Tato Architects / Yo Shimada

Menu >

loading ...

House in Tsukimiyama

Location / Kobe, Japan
House+Salon /
Family Structure / Parents + Child

Tato Architects/Yo Shimada
Team / Yo Shimada Takeshi Oka Takeo Wtanabe
Takashi Manda Structural Design
Team / Takashi Manda Taijiro Kato
COCA-Z Tatsuya Kokaji
Vico co.LTD.
Main Structure, Timber
Two-story house
Site Area 139.36㎡
Building Area 69.31㎡ (49.74% of max 60% of coverage ratio permission)
Total Floor Area 117.37㎡ (84.22% of max 200% of floor area ratio permission)
First floor 69.31 ㎡
Second floor 48.06 ㎡
Total cost
23,500,000(Excluding design fee)



House in Tsukimiyama
A House with a Courtyard
Many people, including Kazuo Shinohara and architects of my generation, have made houses that contain gardens, but to me the most impressive example was an acquaintance’s studio-cum-residence that I visited when I was in university. The floor of the house had simply been tamped down without using any hardening chemicals or special techniques.

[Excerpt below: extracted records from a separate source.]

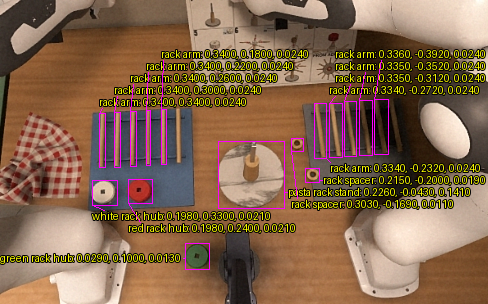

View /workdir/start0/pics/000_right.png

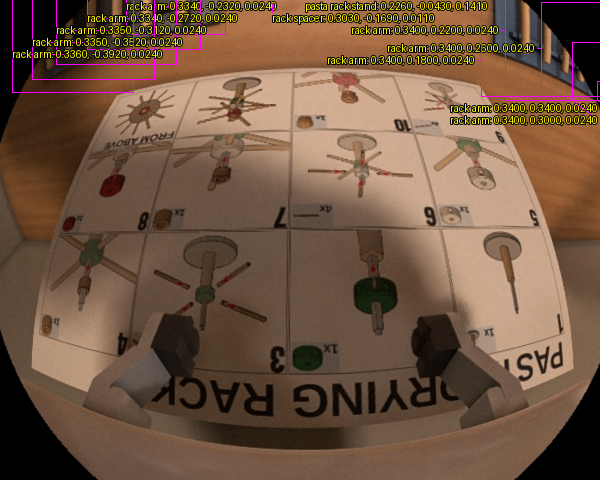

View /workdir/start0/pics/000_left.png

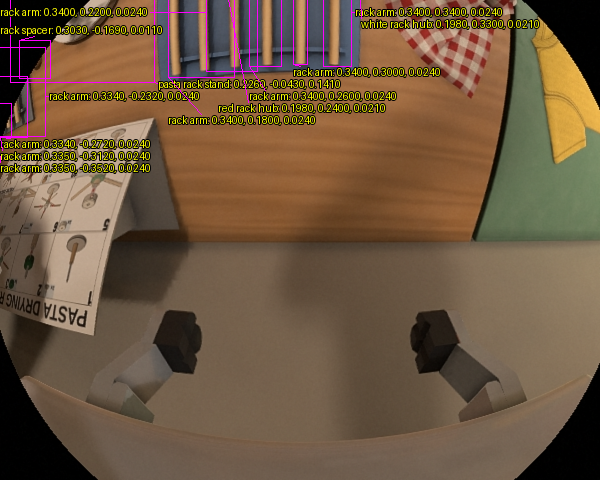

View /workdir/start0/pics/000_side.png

As grass grew up around the table legs, you could sprinkle your leftover tea on the ground. The design made it difficult to decide where the garden ended and the interior began. Since that experience, I have often thought about that I would like to create a relaxed space in which interior and exterior intermingle.

The client in this project, House in Tsukimiyama, was hoping for a lifestyle in which a main building, containing the living room and other rooms, would be linked to an annex-style bathroom by a tarp-covered courtyard. However, as it was necessary for the door to function as a fire exit, there were legal limitations regarding the size and type of glass that could be used. The question was whether the garden and the annex, connected via the door, would then seem unified. To deal with this situation, I took the bold move of incorporating the garden into the house and making a courtyard. Between the courtyard and the living room, we used a door with single-pane of glass and light wooden fittings, and in the bathroom annex, we used a curtain to partition it off as a section of the courtyard.
The aluminum-sash door in the courtyard can be opened at any time to let fresh air in from the outside. Creating a constant link to the outside air made it possible to avoid a stuffy hothouse-type atmosphere despite the huge top light. A pressure ventilator is installed above the courtyard, allowing it to be quickly ventilated.
By distributing the rectangular planes on the L-shaped site, we positioned the living space between the outer courtyard, which has the character of an inner courtyard surrounded by neighboring buildings, and the Inner garden. The idea of creating an inner garden that could be inside or outside depending on the furniture, is an extension of the verandah I made for House in Itami, which has a similar character.
The Tsukimiyama project made it clear how much potential there is for urban gardens. The external environment in an urban area often lacks shade and proper ventilation, and because it is also prone to be a habitat for mosquitoes and other pests, it is difficult to spend a comfortable time in the garden. But by using a screen to filter out the insects, the courtyard becomes a comfortable place. Moreover, the fact that a courtyard is to a certain extent open to the environment without impairing privacy, makes it an important interface between the inside and outside in an urban house, which tends to be rather closed. The courtyard also functions as an important intermediate space, both in terms of the indoor climate and communication.